Precision / Positive Predictive Value
\[PPV=\frac{TP}{TP+FP}\]This tries to answer what proportion of positive identifications were actually correct. An agent that produces no false positives has a precision of 1.
Precision and Recall
Let us remember the definitions of precision and recall:
\[\text{precision} = \frac{TP}{TP+\color{yellowgreen}{FP}} \quad \quad \quad \text{recall}=\frac{TP}{TP+\color{cyan}{FN}}\]Ideally, you want to have both precision and recall to be equal to 1. As one can see, when you choose to focus more on precision, it means that you choose to minimize the false positives. When you choose to focus on recall, you want to lower the number of false negatives. Now, why would we want to have precision and recall? Isn’t accuracy enough?
Example: Why do we need precision/recall?
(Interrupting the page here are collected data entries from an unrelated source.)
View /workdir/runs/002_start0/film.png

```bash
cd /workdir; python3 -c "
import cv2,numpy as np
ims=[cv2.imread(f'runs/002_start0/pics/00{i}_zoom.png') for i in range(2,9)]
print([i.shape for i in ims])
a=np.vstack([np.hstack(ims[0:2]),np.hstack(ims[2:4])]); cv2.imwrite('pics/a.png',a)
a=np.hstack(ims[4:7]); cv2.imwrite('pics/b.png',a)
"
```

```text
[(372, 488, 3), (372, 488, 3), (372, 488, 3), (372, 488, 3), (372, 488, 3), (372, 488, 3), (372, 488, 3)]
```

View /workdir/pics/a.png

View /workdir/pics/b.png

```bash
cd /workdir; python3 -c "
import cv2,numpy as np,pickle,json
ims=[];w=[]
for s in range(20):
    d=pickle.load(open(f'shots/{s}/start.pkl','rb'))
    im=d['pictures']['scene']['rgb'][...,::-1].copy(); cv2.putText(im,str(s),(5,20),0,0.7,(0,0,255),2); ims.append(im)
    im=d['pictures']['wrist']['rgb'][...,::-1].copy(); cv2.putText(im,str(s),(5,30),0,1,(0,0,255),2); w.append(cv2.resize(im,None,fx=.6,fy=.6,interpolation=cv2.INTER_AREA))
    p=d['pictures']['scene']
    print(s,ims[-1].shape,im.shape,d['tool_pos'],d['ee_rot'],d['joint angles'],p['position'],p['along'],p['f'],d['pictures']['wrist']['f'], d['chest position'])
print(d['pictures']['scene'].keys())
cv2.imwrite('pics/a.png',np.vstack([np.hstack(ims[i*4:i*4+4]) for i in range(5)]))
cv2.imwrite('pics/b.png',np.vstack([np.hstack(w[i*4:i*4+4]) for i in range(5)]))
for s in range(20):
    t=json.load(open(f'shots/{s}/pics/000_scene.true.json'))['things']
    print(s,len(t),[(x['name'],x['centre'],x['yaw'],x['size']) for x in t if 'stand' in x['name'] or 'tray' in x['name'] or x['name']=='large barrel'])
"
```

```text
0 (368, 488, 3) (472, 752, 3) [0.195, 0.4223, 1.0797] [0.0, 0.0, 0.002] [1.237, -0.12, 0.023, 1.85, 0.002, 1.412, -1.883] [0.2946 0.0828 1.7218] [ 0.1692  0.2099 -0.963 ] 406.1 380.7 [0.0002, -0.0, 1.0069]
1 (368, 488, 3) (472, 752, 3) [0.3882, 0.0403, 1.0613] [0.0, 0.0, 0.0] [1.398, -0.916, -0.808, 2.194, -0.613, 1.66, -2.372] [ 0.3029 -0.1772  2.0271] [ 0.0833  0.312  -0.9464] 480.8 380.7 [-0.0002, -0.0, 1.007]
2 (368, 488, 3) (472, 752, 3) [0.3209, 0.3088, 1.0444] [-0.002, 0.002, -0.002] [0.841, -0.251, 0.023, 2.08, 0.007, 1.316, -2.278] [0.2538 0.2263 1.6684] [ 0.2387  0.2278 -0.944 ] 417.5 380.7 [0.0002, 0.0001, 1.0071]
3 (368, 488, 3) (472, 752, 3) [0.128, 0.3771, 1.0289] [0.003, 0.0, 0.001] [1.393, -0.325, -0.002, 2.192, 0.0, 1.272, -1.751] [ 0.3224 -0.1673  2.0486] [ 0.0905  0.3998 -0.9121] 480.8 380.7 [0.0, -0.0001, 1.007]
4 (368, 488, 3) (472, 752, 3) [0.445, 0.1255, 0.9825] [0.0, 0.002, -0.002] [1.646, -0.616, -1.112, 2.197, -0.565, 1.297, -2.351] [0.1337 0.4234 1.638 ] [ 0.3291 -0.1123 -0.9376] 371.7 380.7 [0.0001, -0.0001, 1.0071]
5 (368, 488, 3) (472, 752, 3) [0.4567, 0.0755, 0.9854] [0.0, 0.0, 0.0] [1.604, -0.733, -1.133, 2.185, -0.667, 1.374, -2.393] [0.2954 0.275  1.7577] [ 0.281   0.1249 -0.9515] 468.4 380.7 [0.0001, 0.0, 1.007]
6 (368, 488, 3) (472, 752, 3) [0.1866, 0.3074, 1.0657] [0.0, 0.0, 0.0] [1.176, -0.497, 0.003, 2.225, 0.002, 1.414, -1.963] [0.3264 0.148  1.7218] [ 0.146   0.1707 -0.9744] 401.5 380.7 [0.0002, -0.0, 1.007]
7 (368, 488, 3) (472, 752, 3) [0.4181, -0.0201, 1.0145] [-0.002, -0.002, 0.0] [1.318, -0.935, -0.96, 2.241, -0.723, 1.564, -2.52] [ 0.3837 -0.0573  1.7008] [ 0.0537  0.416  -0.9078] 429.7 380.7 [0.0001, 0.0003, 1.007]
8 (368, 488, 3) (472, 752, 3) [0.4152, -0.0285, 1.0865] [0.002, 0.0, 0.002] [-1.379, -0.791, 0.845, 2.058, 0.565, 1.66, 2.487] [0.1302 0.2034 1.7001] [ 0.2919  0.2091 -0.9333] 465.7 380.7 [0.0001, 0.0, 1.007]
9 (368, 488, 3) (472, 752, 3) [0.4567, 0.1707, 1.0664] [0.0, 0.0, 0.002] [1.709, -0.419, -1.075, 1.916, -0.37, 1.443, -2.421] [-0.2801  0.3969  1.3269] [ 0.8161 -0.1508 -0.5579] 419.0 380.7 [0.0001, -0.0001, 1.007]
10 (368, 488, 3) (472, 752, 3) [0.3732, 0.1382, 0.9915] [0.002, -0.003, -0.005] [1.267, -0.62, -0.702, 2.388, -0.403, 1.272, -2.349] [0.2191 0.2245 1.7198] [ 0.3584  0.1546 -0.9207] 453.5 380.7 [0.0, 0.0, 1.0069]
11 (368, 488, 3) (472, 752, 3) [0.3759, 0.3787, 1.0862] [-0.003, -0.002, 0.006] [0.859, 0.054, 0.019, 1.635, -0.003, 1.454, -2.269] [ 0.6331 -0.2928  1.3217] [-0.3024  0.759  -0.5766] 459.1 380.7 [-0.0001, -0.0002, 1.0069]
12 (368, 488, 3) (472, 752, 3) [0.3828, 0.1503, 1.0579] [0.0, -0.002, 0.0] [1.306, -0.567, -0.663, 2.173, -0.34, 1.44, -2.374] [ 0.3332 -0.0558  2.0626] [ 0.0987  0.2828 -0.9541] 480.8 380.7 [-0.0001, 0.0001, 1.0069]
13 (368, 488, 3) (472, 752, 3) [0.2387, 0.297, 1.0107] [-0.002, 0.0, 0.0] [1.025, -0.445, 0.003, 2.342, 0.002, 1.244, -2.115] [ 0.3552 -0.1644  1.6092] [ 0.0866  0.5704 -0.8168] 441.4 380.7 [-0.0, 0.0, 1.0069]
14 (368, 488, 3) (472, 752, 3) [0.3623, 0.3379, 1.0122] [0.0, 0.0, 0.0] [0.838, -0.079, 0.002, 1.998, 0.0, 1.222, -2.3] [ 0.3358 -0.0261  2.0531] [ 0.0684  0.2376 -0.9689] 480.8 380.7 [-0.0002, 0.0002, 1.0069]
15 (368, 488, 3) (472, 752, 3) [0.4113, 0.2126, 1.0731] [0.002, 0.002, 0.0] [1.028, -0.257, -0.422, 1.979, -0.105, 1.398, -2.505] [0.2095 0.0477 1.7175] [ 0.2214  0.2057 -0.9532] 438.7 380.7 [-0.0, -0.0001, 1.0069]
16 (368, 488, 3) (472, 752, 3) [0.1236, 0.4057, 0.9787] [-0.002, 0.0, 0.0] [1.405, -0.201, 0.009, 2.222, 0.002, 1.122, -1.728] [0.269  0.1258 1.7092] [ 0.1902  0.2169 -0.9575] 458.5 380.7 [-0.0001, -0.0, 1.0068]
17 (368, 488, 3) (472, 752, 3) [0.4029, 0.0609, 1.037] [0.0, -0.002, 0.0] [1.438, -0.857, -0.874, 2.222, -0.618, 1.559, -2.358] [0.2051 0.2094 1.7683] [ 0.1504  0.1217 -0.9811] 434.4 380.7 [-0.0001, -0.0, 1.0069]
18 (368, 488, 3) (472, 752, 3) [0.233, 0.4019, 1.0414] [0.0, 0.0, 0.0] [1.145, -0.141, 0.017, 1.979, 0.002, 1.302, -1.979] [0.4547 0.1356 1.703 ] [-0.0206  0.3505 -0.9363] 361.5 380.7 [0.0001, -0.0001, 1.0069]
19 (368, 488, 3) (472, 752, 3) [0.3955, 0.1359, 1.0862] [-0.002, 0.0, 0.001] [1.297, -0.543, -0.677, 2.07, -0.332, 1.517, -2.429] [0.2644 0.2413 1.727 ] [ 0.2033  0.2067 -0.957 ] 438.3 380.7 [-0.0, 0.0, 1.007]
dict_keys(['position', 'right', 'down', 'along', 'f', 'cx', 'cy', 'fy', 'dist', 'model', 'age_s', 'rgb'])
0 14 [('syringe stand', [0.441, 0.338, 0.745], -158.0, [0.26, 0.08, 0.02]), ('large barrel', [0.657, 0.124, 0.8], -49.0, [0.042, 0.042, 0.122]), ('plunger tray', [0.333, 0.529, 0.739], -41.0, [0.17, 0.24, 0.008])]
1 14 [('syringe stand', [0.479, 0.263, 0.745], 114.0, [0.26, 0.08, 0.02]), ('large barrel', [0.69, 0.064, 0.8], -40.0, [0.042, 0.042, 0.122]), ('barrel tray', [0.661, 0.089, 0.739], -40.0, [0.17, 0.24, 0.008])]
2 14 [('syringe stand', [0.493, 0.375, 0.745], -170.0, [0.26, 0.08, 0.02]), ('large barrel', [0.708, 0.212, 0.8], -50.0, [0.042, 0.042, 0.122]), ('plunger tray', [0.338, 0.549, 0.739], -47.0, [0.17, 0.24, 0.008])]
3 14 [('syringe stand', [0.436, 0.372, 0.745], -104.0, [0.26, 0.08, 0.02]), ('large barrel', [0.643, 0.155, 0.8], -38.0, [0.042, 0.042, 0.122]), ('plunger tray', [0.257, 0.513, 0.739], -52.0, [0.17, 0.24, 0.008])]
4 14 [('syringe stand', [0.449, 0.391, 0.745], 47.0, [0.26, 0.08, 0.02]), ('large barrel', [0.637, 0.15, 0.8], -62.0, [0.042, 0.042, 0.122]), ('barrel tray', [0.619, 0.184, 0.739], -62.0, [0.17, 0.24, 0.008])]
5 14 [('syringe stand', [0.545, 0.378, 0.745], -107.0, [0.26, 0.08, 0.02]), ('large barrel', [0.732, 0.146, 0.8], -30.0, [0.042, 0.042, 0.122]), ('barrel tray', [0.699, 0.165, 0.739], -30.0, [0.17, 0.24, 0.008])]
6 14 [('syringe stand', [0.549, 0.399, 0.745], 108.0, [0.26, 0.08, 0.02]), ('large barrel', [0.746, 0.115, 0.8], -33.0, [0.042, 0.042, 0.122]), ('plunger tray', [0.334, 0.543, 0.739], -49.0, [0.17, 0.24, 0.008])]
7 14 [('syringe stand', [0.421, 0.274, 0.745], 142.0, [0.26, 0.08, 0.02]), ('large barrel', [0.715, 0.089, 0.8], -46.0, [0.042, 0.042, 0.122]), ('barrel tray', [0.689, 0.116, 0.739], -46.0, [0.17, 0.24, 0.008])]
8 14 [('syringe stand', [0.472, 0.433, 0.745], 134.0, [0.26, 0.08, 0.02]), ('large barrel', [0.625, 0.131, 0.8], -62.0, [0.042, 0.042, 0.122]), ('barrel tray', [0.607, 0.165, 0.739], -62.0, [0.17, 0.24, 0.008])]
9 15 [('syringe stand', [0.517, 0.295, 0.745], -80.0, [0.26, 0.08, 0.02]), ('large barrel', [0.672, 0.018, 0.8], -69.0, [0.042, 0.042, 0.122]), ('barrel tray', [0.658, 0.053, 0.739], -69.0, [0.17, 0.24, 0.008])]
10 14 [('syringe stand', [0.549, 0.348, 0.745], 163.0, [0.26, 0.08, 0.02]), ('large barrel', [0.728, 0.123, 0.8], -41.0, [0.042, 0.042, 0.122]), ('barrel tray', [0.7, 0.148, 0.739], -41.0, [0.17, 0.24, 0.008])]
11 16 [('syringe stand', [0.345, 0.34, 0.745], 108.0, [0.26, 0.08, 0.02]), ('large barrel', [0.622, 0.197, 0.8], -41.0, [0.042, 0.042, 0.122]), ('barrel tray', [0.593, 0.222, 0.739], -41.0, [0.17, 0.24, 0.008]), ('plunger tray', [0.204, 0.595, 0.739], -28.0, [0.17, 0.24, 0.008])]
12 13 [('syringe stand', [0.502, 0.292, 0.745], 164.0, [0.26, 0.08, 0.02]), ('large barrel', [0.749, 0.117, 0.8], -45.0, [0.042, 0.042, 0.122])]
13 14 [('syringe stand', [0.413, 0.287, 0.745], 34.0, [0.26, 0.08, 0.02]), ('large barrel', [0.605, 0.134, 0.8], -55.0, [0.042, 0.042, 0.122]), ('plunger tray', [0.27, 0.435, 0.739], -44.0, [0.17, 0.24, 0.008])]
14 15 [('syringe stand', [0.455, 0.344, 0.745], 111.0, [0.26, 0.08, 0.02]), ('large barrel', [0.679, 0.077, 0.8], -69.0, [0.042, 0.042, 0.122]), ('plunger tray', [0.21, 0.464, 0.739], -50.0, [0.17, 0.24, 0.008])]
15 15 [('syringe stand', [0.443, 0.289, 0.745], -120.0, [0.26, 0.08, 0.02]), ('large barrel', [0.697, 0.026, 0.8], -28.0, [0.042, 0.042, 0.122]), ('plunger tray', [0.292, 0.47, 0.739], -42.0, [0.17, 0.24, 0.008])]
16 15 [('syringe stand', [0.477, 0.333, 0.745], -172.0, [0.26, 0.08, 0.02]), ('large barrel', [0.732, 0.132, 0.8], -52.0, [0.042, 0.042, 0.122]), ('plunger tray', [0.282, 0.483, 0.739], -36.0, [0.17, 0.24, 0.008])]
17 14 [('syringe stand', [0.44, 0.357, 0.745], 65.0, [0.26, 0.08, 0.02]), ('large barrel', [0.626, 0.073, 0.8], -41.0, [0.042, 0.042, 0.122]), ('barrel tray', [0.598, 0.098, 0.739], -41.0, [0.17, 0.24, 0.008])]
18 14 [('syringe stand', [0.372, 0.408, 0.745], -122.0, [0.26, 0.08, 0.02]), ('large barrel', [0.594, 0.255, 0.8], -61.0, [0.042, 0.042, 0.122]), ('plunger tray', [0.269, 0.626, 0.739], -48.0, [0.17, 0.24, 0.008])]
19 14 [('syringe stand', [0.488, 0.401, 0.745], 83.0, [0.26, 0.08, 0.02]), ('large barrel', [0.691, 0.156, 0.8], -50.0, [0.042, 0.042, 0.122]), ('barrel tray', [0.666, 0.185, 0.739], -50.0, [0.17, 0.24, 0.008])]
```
Let us consider another scenario, where we have 9990 healthy patients and 10 progeria patients. Progeria is an extremely rare disorder where kids have a mutation at the gene which encodes the protein lamin A, which promotes genetic stability. This is one of those extremely rare diseases, which has an occurence of 1 every 20 million people. Let’s say we have a model, regardless of the patient, the model diagnoses as a negative
def model(patient):
return False
This means that this model will have have a 99.9% accuracy. However, we know very well that this model just misdiagnosed every single cancer patient! :O What happens if we compute precision and recall?
\[\begin{align} \text{precision}&=\frac{0}{0+0}=undefined\\ \text{recall}&= \frac{0}{0+10} = 0.0 \end{align}\]This starts to tell us a better story! Here, recall tells us that it has gotten none of the sick patients! And here, since there are no positive predictions, then it is defined. Let us start to have a better interpretation of these two values.
Example: Interpretation
A doctor diagnosed a number of patients and in the end, he found out that there were:
- True Positives: 5
- False Positives: 2
- False Negatives: 8
- True Negatives: 30
Here, we calculate that the precision is 71% and the recall is 38%. What does this mean?
- (Precision) When the doctor predicts a patient is sick, (s)he is correct 71% of the time
- (Recall) This doctor correctly identifies 38% of all of the sick patients
In other words, the two metrics try to answer the following questions:
- (Precision) Of the people who are diagnosed as sick, how many are actually sick?
- (Recall) Of the people that are actually sick, how many are diagnosed as sick?
Behavior of Trade-Off
It is often the case that when you elevate the precision, you lower the recall and vice versa. This happens because, let us consider the following distribution, where a classifier tries to determine a threshold where the right is classified as positive (o
), and the left as negative (x
).
x x x x o x x x o x o x o o o o
Let us start with the following case, with a precision of 0.75, and recall of 0.86
x x x x o x x x|o x o x o o o o TP: 6 | FP: 2 | TN: 7 | FN: 1
If you want to increase the precision, you want to minimize the false positives, you move the threshold to the right. This yields a precision of 1.00, and a recall of 0.57.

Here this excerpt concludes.